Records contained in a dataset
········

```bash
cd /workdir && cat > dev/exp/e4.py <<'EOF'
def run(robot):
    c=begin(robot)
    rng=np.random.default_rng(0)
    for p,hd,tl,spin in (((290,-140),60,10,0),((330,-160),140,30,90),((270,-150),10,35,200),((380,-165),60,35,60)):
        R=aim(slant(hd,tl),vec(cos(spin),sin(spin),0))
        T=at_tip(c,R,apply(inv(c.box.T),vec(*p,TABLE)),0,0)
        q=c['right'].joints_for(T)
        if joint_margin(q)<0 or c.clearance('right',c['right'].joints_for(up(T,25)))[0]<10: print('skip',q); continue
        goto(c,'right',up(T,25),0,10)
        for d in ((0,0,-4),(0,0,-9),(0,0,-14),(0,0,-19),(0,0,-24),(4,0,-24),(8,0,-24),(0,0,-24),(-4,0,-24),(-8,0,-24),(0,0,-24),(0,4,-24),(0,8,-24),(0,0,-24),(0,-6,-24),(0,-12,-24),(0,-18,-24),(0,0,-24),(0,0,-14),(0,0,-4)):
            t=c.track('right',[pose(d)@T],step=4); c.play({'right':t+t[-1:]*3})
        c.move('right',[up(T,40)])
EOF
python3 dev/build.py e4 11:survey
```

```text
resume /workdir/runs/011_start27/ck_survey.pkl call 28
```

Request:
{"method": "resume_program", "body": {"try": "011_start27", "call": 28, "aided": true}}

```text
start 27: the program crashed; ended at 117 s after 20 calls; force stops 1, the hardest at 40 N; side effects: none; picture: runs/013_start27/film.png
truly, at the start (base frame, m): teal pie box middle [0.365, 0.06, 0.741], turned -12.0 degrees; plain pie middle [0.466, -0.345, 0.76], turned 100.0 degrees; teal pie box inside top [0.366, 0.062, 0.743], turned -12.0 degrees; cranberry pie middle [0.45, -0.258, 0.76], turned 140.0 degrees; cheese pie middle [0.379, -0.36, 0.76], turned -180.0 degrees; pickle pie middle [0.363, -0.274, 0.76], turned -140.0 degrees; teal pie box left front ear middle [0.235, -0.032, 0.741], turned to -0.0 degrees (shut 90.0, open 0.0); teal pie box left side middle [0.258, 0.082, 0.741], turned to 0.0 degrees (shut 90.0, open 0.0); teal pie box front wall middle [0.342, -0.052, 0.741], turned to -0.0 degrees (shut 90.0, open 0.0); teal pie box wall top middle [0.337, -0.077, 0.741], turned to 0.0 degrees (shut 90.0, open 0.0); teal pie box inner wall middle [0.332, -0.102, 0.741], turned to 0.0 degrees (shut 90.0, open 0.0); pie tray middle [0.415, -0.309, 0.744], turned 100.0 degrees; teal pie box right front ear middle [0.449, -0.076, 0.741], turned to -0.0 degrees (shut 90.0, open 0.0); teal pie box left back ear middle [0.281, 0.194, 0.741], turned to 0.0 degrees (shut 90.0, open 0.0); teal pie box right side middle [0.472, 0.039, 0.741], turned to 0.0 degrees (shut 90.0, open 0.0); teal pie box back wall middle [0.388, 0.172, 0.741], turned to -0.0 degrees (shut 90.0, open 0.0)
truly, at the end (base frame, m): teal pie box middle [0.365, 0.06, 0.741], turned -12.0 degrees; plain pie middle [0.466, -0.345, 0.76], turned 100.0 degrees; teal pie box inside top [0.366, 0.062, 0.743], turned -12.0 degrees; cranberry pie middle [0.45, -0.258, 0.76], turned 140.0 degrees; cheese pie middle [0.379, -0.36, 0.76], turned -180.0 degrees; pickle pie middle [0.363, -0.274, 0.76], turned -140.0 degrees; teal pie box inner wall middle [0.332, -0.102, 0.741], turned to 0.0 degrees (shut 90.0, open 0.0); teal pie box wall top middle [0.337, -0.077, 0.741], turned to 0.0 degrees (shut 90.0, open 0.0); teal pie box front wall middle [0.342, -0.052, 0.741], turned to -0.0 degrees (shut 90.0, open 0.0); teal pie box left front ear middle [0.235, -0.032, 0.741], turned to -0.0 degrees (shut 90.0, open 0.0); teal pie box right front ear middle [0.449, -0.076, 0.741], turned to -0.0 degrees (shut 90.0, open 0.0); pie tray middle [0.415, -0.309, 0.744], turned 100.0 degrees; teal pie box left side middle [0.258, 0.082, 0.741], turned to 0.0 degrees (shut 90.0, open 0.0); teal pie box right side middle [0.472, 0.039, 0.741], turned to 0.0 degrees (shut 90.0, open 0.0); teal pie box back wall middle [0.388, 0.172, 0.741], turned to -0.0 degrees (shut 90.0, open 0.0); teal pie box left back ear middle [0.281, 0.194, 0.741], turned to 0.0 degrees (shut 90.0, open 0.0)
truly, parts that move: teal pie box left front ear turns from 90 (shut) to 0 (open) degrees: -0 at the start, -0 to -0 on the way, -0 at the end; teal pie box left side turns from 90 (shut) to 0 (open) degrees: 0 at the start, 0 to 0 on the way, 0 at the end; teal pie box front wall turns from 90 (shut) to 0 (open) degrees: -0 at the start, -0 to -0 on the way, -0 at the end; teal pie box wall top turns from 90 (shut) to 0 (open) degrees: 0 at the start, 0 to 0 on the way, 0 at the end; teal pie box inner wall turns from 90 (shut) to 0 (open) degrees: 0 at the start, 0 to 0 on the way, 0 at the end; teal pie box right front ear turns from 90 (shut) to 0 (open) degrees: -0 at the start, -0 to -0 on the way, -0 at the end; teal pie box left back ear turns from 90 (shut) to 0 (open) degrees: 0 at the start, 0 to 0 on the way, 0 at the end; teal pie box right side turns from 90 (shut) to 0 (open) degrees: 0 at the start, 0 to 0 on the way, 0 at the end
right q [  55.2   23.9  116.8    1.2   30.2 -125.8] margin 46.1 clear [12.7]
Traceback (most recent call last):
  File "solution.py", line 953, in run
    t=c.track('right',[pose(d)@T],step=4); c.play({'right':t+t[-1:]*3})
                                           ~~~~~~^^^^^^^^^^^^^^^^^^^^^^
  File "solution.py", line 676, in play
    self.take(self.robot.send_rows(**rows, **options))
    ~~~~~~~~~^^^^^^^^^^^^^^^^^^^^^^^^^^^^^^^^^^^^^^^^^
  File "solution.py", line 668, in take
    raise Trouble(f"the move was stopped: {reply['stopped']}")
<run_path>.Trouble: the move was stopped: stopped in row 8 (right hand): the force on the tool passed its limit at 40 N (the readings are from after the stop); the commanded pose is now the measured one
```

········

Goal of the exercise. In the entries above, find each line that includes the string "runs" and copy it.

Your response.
resume /workdir/runs/011_start27/ck_survey.pkl call 28
start 27: the program crashed; ended at 117 s after 20 calls; force stops 1, the hardest at 40 N; side effects: none; picture: runs/013_start27/film.png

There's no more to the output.